Spiega al Fatto.it Maurizio Martucci, portavoce nazionale dell’Alleanza italiana Stop 5G: “Non si può più continuare a negare la verità: la Iarc (l’Agenzia internazionale per la ricerca sul cancro) rivaluterà la cancerogenesi dell’elettrosmog, e nel mondo è in atto una tecnorivolta. Davanti alla Corte internazionale de L’Aja è sfilato un corteo per la sospensione del 5G, e scenderanno in piazza gli svizzeri, e lo stesso faremo qui in Italia. Il 5G avanza nonostante gli appelli di un’ampia fetta della comunità medico-scientifica. I numeri della nostra lotta? Contiamo 110 atti ufficiali prodotti tra Camera, Senato, Regioni, Province e Comuni, comprese 10 interrogazioni parlamentari, 34 approvazioni tra delibere e mozioni comunali e 9 ordinanze di sospensione del sindaco. Far finta che il problema non ci sia è ipocrita e antidemocratico: c’è in ballo la salute di tutti e il diritto di non essere irradiati. Rischiare è imperdonabile”.

Tra denunce alla procura, convegni, interrogazioni parlamentari e iniziative simboliche come il “Disconnessi Day”, gli attivisti chiedono al governo (come già fatto da alcuni sindaci) una moratoria della sperimentazione del 5G, “una tecnologia non sicura per umanità ed ecosistema che si serve di radiofrequenze inesplorate, prive di studi preliminari sul rischio per la salute della popolazione, che si troverebbe esposta alle irradiazioni di ubiquitari campi elettromagnetici a microonde millimetriche da antenne installate sui lampioni della luce, nei tombini dei marciapiedi, sui balconi dei palazzi e persino dentro le case, oltre che col wi-fi dallo spazio assicurato da satelliti in orbita e droni nel cielo – si legge in una petizione firmata da quasi 20mila persone – Milioni di nuove mini-antenne che andranno a sommarsi alle già esistenti 70mila stazioni radio base per telefonia mobile 2G, 3G, 4G, e alle decine di migliaia di wi-fi pubblici attivi. Ciò comporterà un’esposizione massiccia all’inquinamento elettromagnetico”. In Italia il limite attuale dei valori di irradiazione elettromagnetica è di 6 V/m, ma c’è chi vorrebbe “innalzarlo fino a 61 V/m (ossia, in fisica, 110 volte più di oggi)” accusano gli attivisti. L’invito è rivolto in questo caso al Parlamento: “Questa soglia massima non si tocca”. E anche il Codacons si è unito, ultimamente, alle barricate: l’associazione dei consumatori ha scritto agli ottomila sindaci tricolori e ha presentato un esposto a 104 procure della Repubblica, per indagare sui rischi per la salute del 5G.

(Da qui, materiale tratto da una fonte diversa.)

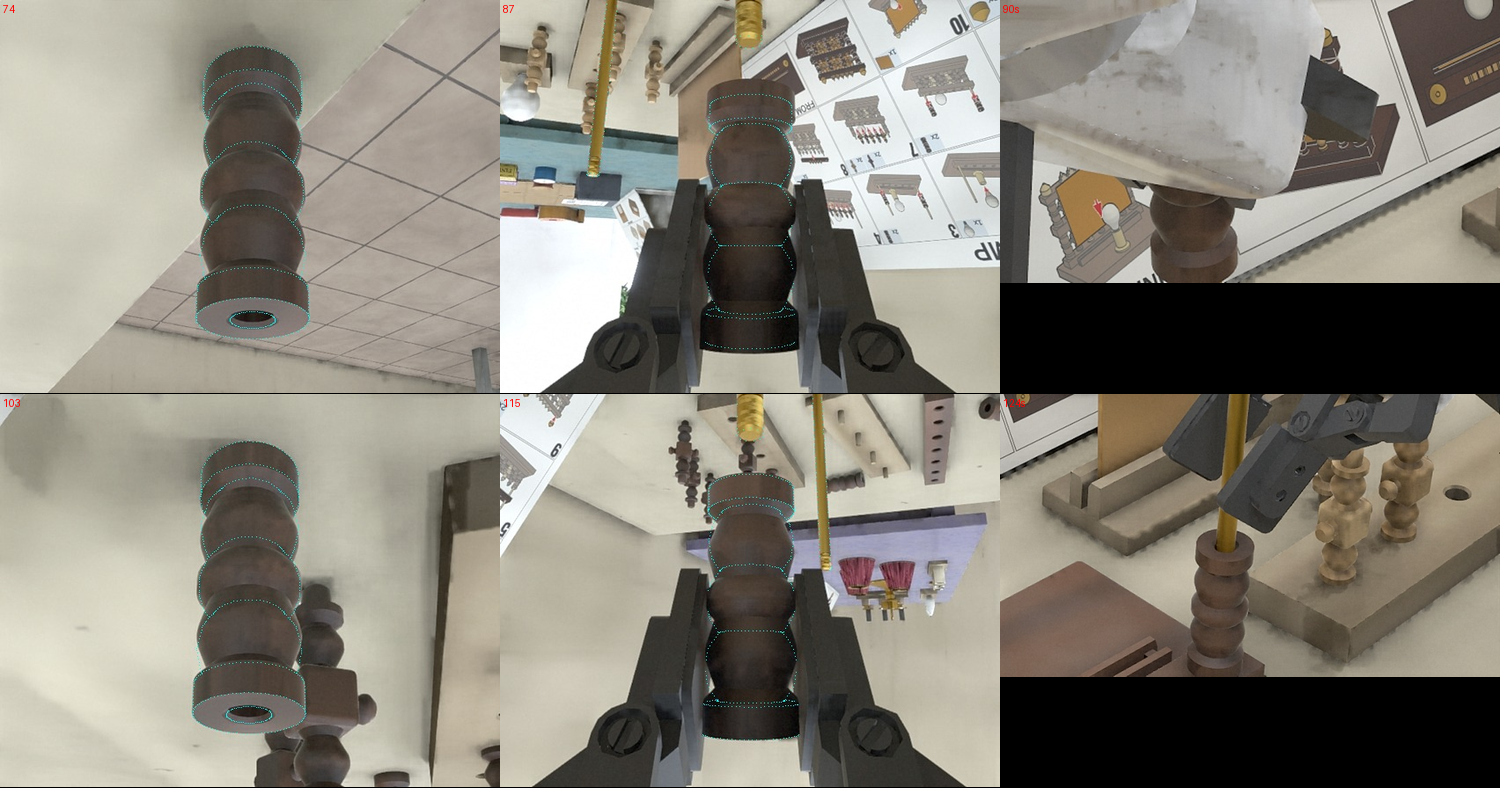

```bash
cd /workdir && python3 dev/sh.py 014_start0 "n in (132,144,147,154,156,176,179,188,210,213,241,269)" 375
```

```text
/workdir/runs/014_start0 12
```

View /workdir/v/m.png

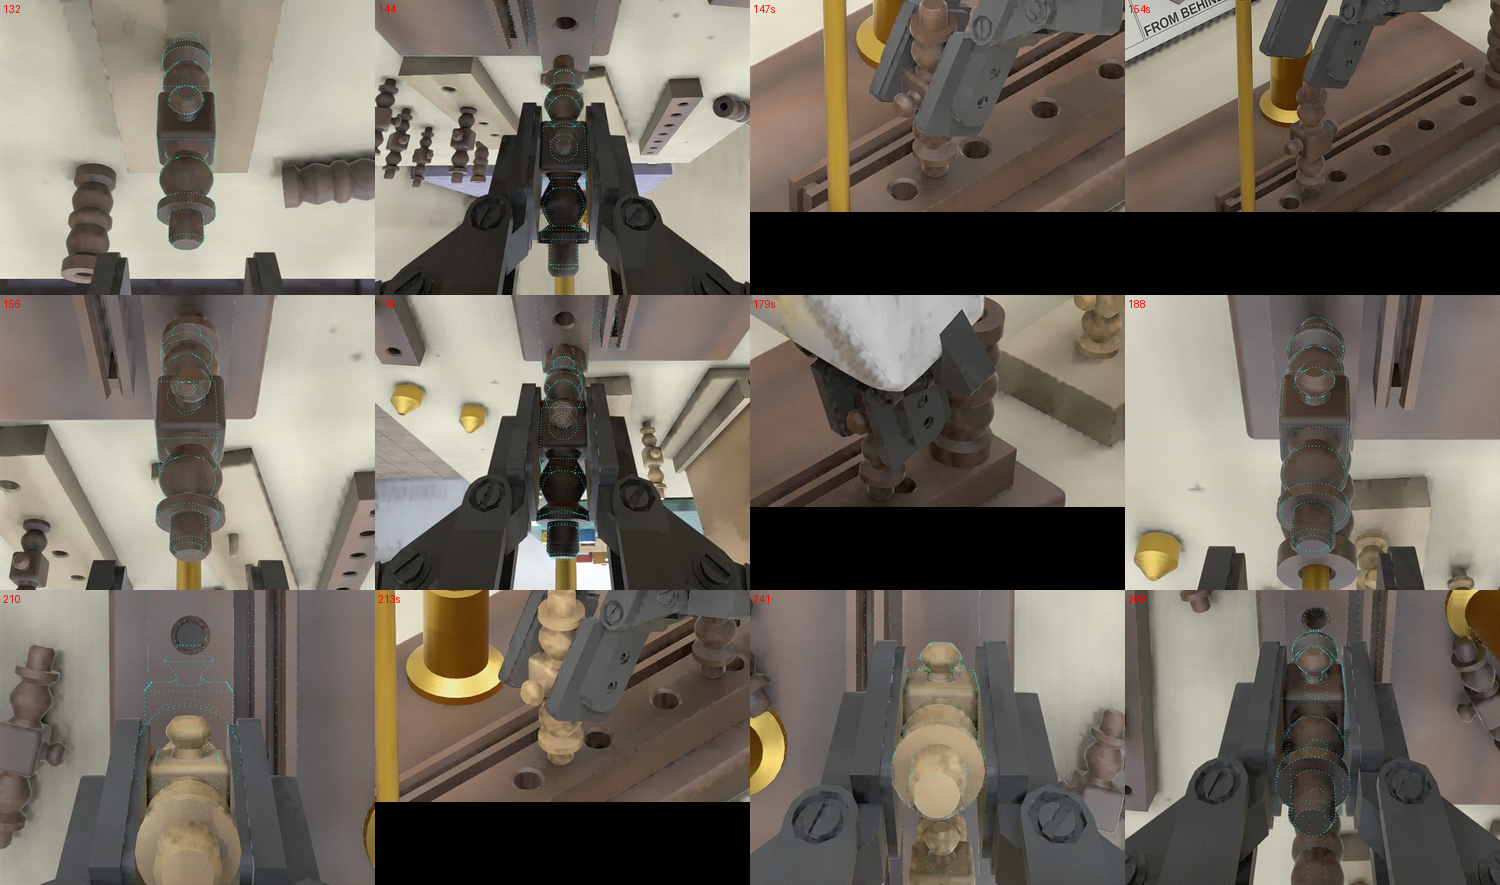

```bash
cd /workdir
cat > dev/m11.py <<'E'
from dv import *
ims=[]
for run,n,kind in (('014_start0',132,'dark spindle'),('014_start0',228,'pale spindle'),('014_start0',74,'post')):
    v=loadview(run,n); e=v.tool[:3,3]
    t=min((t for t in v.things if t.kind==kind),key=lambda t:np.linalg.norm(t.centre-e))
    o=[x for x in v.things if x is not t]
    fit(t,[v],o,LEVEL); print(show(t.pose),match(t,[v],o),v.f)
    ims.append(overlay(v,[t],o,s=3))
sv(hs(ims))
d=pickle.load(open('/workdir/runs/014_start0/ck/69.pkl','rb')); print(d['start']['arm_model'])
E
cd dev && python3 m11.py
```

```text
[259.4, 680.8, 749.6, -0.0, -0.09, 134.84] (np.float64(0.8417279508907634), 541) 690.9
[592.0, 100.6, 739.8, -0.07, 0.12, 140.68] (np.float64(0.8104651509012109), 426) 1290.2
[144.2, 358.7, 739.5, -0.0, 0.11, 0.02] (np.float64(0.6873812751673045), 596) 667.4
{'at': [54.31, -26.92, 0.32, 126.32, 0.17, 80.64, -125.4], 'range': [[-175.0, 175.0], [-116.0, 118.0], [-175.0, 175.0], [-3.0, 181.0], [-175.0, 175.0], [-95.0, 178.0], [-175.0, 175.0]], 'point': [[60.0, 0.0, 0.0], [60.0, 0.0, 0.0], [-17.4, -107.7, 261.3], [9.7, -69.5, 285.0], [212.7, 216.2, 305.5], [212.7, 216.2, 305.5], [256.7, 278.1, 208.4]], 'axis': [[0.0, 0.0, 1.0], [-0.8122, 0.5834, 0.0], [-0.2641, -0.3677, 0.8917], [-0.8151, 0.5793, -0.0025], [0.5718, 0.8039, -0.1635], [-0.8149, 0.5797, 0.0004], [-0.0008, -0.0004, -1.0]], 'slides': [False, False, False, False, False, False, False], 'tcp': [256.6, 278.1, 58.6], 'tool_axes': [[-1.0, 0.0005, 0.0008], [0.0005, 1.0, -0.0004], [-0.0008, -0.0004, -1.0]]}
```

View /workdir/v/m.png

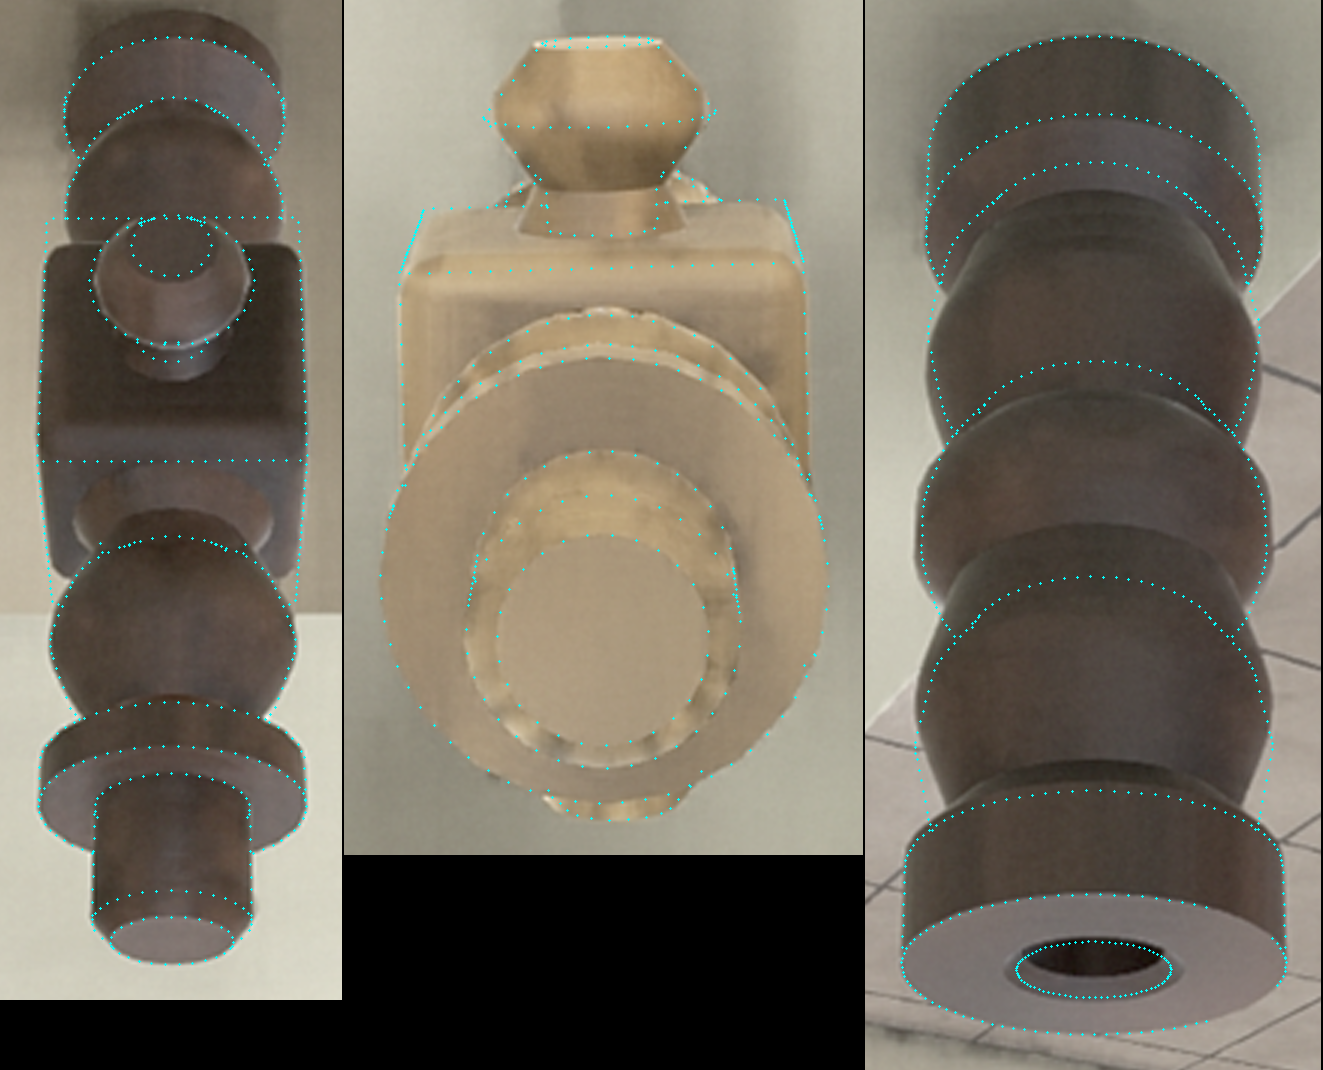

Critici e contestatori fanno leva sull’appello internazionale sottoscritto da quasi 200 scienziati indipendenti, e sugli studi recenti dell’americano National Toxicology Program e dell’istituto Ramazzini di Bologna. Questi ultimi certificano un aumento del rischio di tumori alla testa e schwannomi maligni, a partire dal tumore cardiaco. La ricerca italiana ha sottolineato la crescita di queste patologie tra i ratti esposti all’intensità di campo più elevata, pari a 50 V/m. Allo stato attuale, però, la Iarc continua a classificare la radiofrequenza solo come un “possibile cancerogeno per l’uomo”. In un’audizione alla Camera di fine febbraio, anche l’Istituto superiore di Sanità ha ridimensionato il problema: sì, è vero, le frequenze del 5G sono più elevate di quelle tuttora usate dai nostri smartphone, e ci sarà un big-bang di celle piccole e piccolissime nelle nostre città… ma proprio per questo le potenze utilizzate saranno più basse, e le onde si fermeranno a un livello molto superficiale. Non oltre la nostra pelle. Per i consulenti dell’Iss, come riportato in quel caso da Repubblica, gli effetti sulle nostre cellule sarebbero addirittura meno impattanti di quelli delle frequenze 2G, 3G e 4G.